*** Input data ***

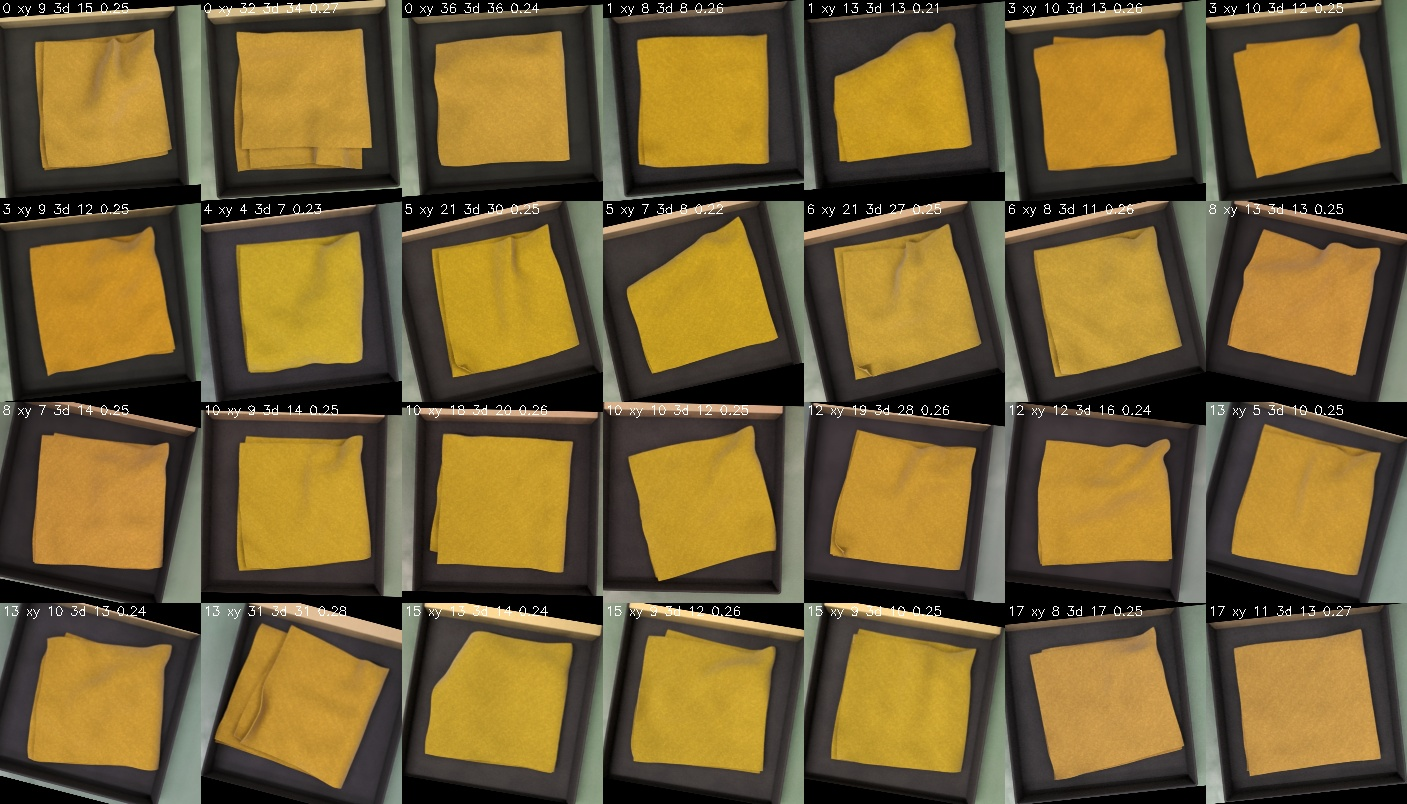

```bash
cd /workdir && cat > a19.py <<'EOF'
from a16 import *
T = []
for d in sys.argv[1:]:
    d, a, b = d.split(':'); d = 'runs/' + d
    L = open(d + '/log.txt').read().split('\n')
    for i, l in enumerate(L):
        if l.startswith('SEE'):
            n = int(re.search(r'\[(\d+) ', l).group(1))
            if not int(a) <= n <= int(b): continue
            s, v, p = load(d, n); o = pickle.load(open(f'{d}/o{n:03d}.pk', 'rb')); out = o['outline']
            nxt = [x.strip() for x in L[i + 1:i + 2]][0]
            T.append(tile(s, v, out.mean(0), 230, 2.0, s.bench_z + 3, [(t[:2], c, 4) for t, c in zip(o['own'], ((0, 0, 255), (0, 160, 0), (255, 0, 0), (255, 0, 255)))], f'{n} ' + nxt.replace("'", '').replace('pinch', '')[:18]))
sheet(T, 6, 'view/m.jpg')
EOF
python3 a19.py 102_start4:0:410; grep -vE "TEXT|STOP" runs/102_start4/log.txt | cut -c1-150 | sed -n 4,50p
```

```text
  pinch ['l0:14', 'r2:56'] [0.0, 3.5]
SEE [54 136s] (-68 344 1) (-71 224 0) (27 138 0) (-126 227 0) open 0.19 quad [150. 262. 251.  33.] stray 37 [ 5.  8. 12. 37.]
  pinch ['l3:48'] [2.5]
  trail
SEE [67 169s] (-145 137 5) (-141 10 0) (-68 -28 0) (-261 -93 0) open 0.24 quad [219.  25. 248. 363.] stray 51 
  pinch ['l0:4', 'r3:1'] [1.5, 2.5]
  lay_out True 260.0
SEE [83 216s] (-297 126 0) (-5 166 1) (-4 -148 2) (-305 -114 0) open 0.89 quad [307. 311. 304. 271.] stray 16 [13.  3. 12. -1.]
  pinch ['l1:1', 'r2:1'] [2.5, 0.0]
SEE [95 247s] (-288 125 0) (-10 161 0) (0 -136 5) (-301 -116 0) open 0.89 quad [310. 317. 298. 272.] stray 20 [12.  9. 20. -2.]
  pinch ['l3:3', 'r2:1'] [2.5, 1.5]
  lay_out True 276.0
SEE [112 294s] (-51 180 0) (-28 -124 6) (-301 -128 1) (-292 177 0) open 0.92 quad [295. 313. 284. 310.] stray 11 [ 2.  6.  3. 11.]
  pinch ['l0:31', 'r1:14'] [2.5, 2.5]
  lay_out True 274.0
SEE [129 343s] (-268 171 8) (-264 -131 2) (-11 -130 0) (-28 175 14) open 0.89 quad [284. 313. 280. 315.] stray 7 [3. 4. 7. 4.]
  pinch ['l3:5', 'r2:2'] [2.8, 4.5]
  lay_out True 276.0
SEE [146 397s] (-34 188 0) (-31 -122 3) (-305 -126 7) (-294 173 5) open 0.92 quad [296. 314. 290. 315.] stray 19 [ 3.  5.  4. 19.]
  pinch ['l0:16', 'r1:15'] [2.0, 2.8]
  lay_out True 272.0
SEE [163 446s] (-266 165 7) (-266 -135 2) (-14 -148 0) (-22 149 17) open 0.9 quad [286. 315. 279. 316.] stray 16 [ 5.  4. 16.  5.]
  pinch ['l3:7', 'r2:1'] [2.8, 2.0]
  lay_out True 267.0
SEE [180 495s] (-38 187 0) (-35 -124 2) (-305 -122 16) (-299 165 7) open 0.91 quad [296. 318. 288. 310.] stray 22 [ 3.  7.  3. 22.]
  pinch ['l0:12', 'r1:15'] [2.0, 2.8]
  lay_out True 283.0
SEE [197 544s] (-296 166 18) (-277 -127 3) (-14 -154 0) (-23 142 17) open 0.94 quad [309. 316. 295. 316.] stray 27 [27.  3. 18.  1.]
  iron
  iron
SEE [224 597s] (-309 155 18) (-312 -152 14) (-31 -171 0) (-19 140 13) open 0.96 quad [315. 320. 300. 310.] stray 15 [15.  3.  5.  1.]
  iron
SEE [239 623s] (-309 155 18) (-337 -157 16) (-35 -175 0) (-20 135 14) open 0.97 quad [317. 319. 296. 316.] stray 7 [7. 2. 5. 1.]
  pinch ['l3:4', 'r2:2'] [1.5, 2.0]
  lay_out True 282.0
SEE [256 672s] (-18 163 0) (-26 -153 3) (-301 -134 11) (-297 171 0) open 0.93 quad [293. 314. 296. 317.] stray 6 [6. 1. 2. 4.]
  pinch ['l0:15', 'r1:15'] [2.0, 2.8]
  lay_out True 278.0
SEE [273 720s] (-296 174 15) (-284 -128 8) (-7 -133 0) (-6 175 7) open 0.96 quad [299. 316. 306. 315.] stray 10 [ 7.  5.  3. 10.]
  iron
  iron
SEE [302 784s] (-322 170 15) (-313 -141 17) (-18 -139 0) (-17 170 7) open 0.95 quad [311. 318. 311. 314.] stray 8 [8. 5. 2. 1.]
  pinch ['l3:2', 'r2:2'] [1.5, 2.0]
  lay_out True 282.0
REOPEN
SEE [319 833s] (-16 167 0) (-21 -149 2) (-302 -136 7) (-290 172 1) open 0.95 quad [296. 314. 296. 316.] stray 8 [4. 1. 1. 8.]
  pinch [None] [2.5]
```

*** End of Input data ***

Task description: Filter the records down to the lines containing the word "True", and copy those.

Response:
  lay_out True 260.0
  lay_out True 276.0
  lay_out True 274.0
  lay_out True 276.0
  lay_out True 272.0
  lay_out True 267.0
  lay_out True 283.0
  lay_out True 282.0
  lay_out True 278.0
  lay_out True 282.0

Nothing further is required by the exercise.